Eu ia a pé para a escola. Na 2ª classe vivíamos com os meus avós na Rua Francisco Xavier Pereira, sei que atravessava um espaço descampado ao lado da cadeia, seguia em frente, passava pelo Cemitério de São Miguel Arcanjo, pelo Campo de Hóquei e só então chegava à escola. É possível que a memória já me esteja a trair… Quando chovia muito tinha permissão para regressar de rickshaw mas era muito raro, na maioria das vezes chegava a casa molhado dos pés à cabeça. Nada comparado com as criancinhas de hoje em que os automóveis dos papás entopem o trânsito nas horas de entrada e saída.

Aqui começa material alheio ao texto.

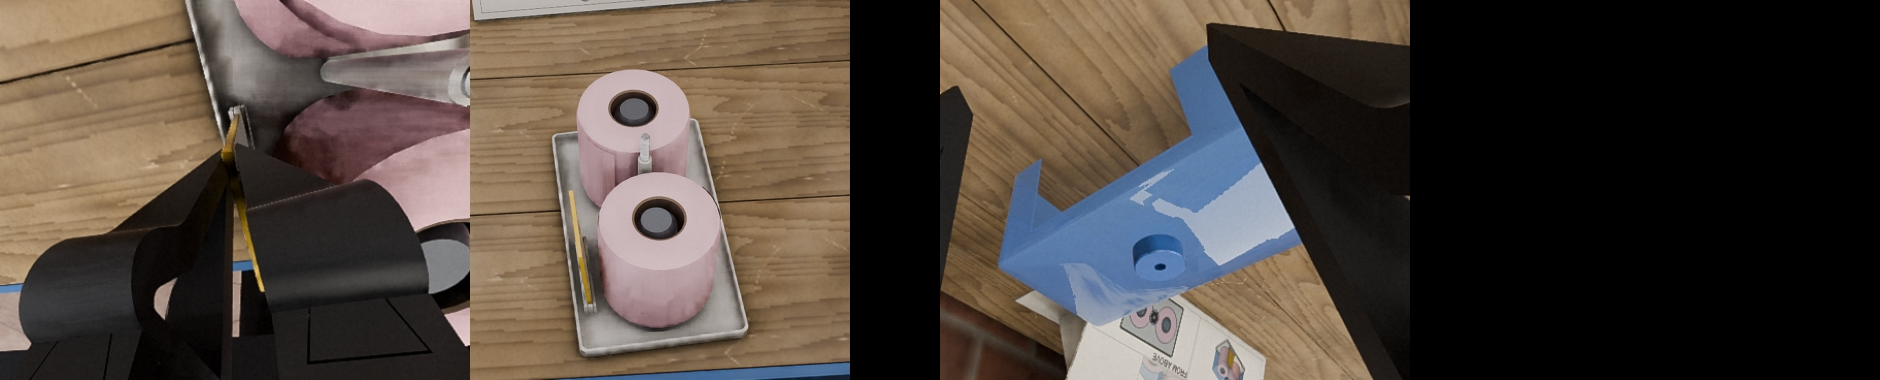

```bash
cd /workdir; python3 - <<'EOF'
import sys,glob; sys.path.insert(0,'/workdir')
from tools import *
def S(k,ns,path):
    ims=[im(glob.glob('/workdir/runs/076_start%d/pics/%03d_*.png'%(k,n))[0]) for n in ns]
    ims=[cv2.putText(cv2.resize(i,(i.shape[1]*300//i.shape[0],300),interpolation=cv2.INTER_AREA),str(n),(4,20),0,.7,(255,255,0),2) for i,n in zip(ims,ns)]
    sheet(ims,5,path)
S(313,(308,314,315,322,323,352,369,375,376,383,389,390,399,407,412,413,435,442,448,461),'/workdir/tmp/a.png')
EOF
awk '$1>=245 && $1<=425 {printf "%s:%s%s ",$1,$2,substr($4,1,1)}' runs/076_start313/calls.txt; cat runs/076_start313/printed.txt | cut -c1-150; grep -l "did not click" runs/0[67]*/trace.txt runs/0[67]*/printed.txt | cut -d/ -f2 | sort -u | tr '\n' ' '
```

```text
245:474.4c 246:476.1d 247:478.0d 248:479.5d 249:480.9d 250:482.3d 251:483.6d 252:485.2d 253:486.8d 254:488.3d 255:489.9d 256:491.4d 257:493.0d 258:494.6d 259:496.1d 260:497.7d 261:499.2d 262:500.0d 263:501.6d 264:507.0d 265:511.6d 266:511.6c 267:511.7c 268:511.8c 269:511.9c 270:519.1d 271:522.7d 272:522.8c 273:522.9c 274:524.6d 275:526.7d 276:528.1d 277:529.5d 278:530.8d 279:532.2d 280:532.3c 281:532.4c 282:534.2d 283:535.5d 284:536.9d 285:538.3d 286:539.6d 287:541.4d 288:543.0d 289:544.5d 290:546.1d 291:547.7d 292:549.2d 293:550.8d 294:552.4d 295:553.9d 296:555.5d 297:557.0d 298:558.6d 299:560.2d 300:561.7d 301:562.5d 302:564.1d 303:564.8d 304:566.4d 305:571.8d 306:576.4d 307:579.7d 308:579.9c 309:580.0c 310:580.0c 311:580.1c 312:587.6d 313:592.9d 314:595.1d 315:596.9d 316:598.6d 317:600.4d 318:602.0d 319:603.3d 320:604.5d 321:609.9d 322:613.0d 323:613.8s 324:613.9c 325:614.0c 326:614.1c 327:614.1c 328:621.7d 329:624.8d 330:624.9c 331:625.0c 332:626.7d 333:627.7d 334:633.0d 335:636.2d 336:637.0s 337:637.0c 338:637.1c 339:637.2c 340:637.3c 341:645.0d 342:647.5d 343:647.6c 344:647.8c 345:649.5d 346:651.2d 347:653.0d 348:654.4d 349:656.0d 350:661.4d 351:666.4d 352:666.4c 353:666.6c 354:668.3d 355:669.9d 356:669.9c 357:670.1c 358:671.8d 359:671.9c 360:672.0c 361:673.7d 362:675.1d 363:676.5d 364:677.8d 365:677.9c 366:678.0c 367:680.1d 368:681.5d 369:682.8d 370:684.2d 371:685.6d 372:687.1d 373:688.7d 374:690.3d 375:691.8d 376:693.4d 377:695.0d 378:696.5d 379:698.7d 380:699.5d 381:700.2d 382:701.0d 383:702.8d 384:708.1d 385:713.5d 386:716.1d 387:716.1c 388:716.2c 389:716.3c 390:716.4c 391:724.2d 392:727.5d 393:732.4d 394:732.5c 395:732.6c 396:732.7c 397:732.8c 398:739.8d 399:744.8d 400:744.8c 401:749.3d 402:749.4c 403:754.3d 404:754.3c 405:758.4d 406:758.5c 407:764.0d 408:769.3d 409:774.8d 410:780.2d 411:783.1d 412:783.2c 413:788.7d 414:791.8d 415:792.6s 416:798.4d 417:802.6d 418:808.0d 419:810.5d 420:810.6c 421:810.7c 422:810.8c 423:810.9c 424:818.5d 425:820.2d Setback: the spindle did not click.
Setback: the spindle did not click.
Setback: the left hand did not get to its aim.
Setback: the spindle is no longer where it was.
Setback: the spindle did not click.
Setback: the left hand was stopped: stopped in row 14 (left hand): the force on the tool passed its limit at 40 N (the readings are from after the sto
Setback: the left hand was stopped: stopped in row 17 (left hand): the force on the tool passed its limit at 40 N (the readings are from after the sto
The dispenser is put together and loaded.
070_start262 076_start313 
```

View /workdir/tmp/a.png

Como curiosidade, quando vim embora para Portugal no ano de 1958, os alunos da 4ª classe tinham começado a ter aulas de violino. 
Curiosidades (que julgo o Reinaldo irá gostar de saber bem como os leitores do blogue):
- A escola foi inaugurada a 5 de Outubro de 1939;
- O edifício da EPO foi construído pelo Leal Senado no então prolongamento norte da Avenida “Vasco da Gama” (actual Sidónio Pais) e tem a sua fachada principal voltada para o lado oeste, sendo composto por duas alas, a do Sexo Masculino (do lado esquerdo) e a do Sexo Feminino (do lado  direito de edifício), separadas por um corpo central, comum às duas escolas.
- No ano lectivo 1958-59 frequentavam a escola 483 estudantes (263 raparigas e 220 rapazes).
- A Escola Primária Oficial Pedro Nolasco da Silva foi extinta em 1997 (Decreto-lei n,º 24/97/M de 16 de Junho), tendo no mesmo edifício surgido a Escola Secundária Luso-Chinesa de Luís Gonzaga Gomes que ainda hoje ali funciona.
- Pedro Nolasco da Silva (1842-1912), nascido em Macau, foi intérprete-tradutor, professor, funcionário público, escritor, jornalista e dirigente associativo. Entre os vários cargos que ocupou, foi presidente do Leal Senado, sócio-fundador e presidente da Associação Promotora da Instrução dos Macaenses, fundador e director da Escola Comercial Pedro Nolasco, chefe da Repartição Técnica do Expediente Sínico (1885-1892) e provedor da Santa Casa da Misericórdia
O logotipo
Nota: Em cima a capa do Caderno Escolar da EPO com uma figura do herói macaense Nicolau de Mesquita; na contra-capa, este caderno impresso na Livraria tai Seng tinha escrito: 
Como nos devemos portar na escola
Sabeis, meus meninos, como podeis agradar ao vosso professor?
Não façais barulho na aula.
Não deiteis papéis para o chão
Não risqueis as carteiras, nem sujeis as paredes.
Tende os livros e cadernos sempre limpos e em ordem.
Estai com atenção.
Sede amigos um dos outros. Os alunos de uma escola devem ser como irmãos.